El torototea
A volte mi piace ricordare quel periodo della mia infanzia che ho vissuto nell’osteria ed anche nella bottega di “casoin”. Molte persone li hanno frequentati ed in certi casi, secondo le circostanze erano particolari e uno di questi aveva un nomignolo “el torototea”, del suo vero nome non serbo memoria ma quando faceva la sua apparizione in osteria subito era circondato dai presenti e lo volevano al loro tavolo perché in cambio di un bicchiere di vino riportava le ultime notizie, vere o inventate, dei paesi vicini; forse le aveva lette sul giornale trovato dal barbiere o durante il giorno di mercato e abbinava una spiccata memoria ad una buona sintesi tanto che da una piccola vicenda ne ricavava una notizia vera o verosimile. Lo si poteva definire un cantastorie anche che era parecchio stonato, ma finiva sempre le sue storie dicendo “el torototea, torototà”. Sapeva che la vita gira, gira, come una trottola, e quasi sempre tutto ricomincia dal punto di partenza e spesso le notizie sulla vita privata di certi soggetti lo stuzzicavano molto, così se le racconti ti trascinano in commenti a volte ironici, scivolosi, piccanti, che lasciavano poco all’immaginazione. Non era abituato però a far apparire le sue storie molto licenziose quasi per rispetto dei suoi protagonisti anche se potevano apparire dei suoi nemici .

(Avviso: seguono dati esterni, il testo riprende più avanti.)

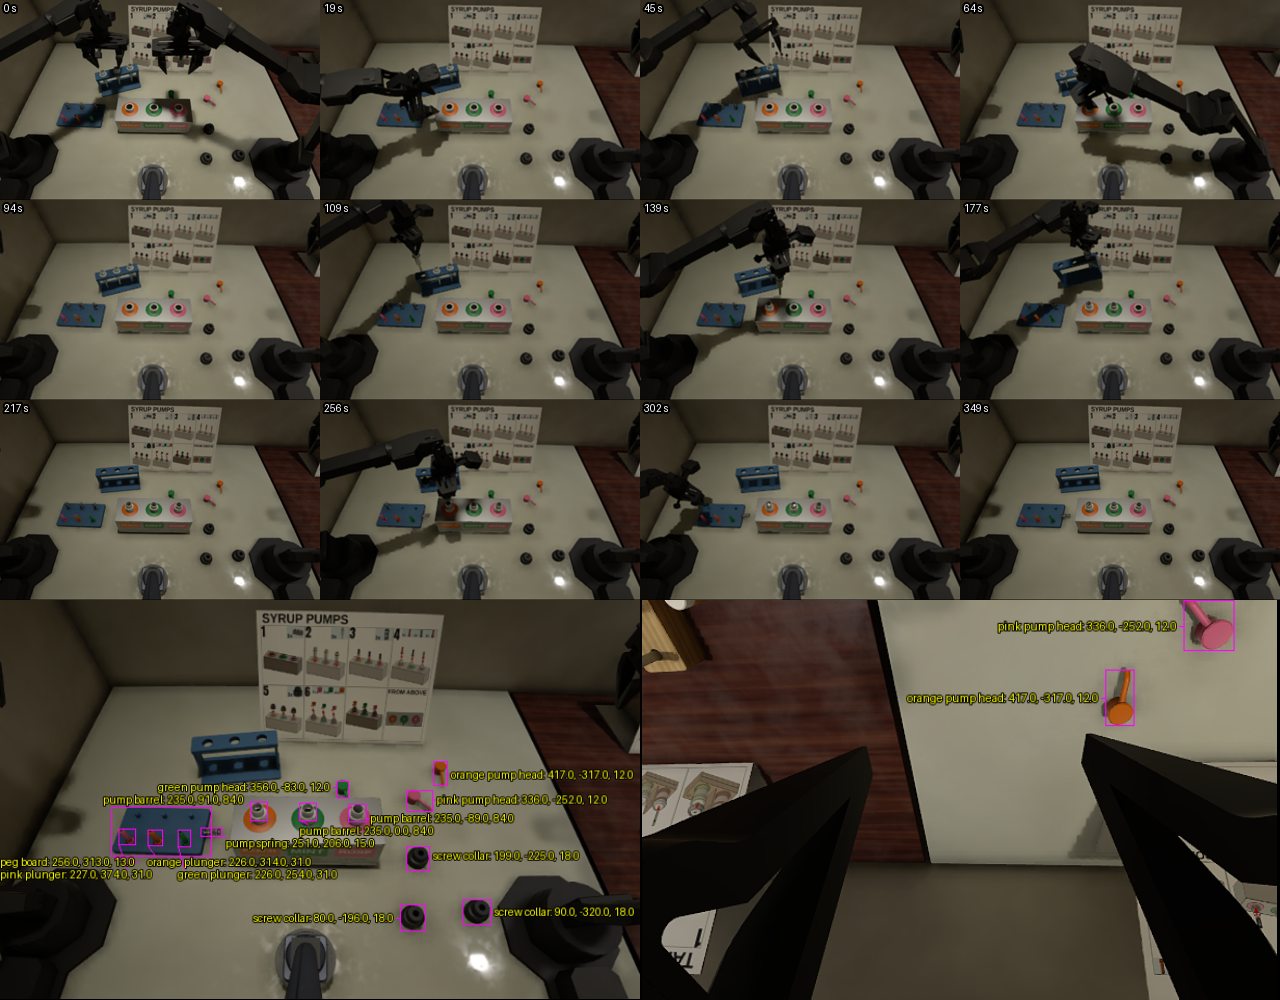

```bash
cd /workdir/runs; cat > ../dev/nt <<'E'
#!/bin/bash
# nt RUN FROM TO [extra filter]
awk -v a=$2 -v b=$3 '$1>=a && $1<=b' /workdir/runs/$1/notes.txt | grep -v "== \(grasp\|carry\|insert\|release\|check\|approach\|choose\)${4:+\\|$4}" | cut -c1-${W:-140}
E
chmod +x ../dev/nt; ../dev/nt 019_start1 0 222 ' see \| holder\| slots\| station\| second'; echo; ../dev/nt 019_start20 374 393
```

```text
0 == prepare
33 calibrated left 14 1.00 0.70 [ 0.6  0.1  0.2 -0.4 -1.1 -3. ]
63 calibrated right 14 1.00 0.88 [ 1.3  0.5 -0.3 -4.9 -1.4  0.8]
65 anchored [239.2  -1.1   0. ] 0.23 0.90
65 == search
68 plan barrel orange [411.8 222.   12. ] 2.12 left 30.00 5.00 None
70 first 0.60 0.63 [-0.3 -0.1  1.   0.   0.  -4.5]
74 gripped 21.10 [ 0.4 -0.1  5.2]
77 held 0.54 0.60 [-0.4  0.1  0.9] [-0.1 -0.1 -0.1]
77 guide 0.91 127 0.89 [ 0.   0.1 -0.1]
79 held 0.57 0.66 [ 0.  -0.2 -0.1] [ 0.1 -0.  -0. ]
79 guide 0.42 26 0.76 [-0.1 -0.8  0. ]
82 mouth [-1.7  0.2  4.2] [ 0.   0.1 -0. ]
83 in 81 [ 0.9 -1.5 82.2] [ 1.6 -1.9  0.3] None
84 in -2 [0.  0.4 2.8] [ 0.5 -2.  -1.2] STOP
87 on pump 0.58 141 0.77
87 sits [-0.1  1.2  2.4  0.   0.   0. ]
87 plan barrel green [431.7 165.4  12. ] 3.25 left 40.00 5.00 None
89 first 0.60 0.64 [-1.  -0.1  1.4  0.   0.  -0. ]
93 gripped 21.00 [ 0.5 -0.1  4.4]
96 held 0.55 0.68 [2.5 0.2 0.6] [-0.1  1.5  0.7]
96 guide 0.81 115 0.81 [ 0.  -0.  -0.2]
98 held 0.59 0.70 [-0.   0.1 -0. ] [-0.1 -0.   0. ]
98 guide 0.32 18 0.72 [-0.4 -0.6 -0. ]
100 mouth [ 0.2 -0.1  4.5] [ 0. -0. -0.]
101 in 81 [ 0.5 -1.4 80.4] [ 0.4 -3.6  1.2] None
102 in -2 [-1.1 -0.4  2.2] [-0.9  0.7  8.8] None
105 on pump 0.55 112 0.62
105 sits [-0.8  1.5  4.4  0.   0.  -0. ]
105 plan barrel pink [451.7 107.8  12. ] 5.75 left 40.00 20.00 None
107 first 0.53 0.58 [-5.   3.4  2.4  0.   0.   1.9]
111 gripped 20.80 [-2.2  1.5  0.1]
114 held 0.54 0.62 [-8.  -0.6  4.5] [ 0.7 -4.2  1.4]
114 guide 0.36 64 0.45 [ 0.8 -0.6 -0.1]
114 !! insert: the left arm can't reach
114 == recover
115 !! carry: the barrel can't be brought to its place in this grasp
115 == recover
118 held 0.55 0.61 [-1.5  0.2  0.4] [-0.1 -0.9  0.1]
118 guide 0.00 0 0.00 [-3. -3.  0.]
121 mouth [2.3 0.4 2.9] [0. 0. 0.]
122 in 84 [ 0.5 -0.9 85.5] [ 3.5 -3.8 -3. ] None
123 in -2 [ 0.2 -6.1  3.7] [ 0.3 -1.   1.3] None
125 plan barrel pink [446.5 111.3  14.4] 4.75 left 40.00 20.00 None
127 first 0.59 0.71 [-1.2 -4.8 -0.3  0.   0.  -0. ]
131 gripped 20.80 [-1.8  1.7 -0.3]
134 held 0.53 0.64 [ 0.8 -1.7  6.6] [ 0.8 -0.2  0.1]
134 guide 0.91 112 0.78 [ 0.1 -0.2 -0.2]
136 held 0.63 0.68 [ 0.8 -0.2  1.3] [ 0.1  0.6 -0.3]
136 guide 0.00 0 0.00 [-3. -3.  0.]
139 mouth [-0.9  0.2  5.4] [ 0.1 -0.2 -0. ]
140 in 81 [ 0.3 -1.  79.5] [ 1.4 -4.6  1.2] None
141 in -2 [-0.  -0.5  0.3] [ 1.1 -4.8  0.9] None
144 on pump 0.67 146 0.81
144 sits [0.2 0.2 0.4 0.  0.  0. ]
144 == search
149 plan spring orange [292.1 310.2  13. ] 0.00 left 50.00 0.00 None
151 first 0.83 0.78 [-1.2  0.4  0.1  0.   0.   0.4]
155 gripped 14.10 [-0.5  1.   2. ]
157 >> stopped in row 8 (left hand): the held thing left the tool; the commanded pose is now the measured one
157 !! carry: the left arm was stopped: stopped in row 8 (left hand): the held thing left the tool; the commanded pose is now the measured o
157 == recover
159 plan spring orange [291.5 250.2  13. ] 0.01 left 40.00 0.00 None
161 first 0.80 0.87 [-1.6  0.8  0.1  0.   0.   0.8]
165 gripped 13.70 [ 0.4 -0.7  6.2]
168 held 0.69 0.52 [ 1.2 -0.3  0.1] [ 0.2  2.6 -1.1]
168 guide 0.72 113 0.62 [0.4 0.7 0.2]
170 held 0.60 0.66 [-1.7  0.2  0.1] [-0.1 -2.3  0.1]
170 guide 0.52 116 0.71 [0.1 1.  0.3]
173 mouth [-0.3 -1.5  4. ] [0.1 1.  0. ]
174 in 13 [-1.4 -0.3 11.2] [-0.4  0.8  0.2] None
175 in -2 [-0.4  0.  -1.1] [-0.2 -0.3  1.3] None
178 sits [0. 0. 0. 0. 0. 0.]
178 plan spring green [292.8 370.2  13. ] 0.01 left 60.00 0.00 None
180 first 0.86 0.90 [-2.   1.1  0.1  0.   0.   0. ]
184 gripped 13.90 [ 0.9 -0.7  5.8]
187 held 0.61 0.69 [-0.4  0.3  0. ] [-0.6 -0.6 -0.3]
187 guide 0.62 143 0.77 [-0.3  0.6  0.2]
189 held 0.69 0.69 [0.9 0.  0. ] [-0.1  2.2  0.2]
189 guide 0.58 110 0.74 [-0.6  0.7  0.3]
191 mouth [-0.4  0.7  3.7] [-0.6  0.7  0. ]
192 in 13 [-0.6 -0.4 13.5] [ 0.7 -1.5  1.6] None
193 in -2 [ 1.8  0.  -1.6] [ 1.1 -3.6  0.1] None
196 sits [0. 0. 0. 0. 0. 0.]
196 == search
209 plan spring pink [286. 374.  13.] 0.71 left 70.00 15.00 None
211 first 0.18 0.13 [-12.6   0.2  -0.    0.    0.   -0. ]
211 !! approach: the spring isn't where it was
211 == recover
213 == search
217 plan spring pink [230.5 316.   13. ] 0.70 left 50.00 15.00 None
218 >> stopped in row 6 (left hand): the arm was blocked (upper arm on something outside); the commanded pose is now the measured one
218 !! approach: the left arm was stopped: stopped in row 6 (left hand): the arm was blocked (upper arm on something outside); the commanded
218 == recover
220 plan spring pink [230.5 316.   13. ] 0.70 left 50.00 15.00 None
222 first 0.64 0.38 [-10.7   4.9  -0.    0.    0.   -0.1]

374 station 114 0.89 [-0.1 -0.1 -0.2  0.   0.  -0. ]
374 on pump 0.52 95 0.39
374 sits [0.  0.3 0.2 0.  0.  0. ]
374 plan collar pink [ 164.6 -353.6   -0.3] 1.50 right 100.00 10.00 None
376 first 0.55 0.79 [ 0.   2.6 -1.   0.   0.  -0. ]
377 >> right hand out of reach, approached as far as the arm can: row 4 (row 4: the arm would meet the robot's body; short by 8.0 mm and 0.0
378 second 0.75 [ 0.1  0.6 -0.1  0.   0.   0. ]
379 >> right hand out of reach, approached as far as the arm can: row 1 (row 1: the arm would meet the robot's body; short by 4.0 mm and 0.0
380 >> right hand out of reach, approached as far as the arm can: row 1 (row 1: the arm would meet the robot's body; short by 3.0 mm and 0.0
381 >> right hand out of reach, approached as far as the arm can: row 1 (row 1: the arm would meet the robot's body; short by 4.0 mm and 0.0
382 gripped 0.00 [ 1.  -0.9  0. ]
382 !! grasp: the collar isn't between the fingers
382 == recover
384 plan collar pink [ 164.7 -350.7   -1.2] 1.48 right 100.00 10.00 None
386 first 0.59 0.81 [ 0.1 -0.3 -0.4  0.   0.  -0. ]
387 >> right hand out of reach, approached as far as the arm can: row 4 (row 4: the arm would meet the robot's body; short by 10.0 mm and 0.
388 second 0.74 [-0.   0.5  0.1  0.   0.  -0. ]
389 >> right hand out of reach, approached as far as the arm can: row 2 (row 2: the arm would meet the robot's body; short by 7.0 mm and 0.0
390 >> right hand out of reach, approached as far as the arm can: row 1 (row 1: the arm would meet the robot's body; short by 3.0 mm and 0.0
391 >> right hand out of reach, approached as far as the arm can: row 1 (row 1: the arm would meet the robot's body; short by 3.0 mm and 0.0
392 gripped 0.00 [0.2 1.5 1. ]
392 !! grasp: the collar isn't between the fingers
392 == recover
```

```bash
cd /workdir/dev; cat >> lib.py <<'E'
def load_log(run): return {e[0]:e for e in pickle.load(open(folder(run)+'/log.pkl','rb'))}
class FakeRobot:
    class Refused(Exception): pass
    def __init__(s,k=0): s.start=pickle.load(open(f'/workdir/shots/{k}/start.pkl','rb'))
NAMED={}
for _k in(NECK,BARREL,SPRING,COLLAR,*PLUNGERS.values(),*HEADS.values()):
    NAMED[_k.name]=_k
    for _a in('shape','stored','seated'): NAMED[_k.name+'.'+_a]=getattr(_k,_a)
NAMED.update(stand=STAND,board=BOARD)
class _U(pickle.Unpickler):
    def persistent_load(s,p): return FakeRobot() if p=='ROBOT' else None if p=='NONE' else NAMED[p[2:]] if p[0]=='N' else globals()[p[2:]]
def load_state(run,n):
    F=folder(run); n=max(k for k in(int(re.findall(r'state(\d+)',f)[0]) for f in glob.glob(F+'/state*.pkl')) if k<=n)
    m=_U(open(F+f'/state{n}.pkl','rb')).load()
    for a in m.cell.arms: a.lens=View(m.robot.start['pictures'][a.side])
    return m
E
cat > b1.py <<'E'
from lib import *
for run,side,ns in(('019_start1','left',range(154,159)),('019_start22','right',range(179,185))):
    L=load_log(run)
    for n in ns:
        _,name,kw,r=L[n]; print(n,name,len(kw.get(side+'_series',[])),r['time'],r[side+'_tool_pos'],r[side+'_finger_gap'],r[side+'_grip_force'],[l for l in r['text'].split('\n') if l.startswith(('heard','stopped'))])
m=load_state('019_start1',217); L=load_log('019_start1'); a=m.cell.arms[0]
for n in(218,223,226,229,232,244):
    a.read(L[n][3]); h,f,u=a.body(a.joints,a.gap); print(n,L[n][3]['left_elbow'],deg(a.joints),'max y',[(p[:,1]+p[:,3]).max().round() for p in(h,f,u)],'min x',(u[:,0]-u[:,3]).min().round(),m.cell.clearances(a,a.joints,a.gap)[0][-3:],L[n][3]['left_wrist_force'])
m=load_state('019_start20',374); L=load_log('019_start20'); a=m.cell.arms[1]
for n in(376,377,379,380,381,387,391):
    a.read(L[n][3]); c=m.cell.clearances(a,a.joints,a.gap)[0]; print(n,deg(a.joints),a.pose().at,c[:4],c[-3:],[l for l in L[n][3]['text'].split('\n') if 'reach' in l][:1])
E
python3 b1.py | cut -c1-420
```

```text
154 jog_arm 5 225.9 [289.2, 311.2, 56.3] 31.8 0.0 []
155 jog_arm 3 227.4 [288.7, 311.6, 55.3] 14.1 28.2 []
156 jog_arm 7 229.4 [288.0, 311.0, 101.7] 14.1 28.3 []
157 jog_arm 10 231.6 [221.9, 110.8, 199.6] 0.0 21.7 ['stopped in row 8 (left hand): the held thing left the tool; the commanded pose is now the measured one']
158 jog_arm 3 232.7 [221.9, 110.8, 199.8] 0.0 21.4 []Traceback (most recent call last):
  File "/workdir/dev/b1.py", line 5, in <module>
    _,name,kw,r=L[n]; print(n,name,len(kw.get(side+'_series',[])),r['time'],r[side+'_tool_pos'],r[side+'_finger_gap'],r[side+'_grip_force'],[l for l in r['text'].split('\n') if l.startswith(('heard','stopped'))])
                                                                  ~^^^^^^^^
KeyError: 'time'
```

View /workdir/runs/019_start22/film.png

Ricordo che si muoveva in bicicletta e lo distinguevi per il cappello a tre quarti che portava, quasi per darsi un’aria da gran signore, molto educato con tutti e bravo bevitore oltre che una buona forchetta, cercava sempre di non esagerare anche se spesso non ci riusciva, proprio perché se qualcuno voleva conoscere dei particolari della storia sapeva come fare per renderlo più loquace, e lui si lasciava andare anche ai dettagli su dei tradimenti tra coniugi li raccontava così bene da essere stato quasi presente. Raccontava che a casa di Tizio volavano i piatti fuori dalla finestra o partivano certi ceffoni ma anche vestiti gettati per strada o urla molto forti da indiavolati, ma poi tutto tornava alla normalità solo per difendere l’onorabilità della famiglia.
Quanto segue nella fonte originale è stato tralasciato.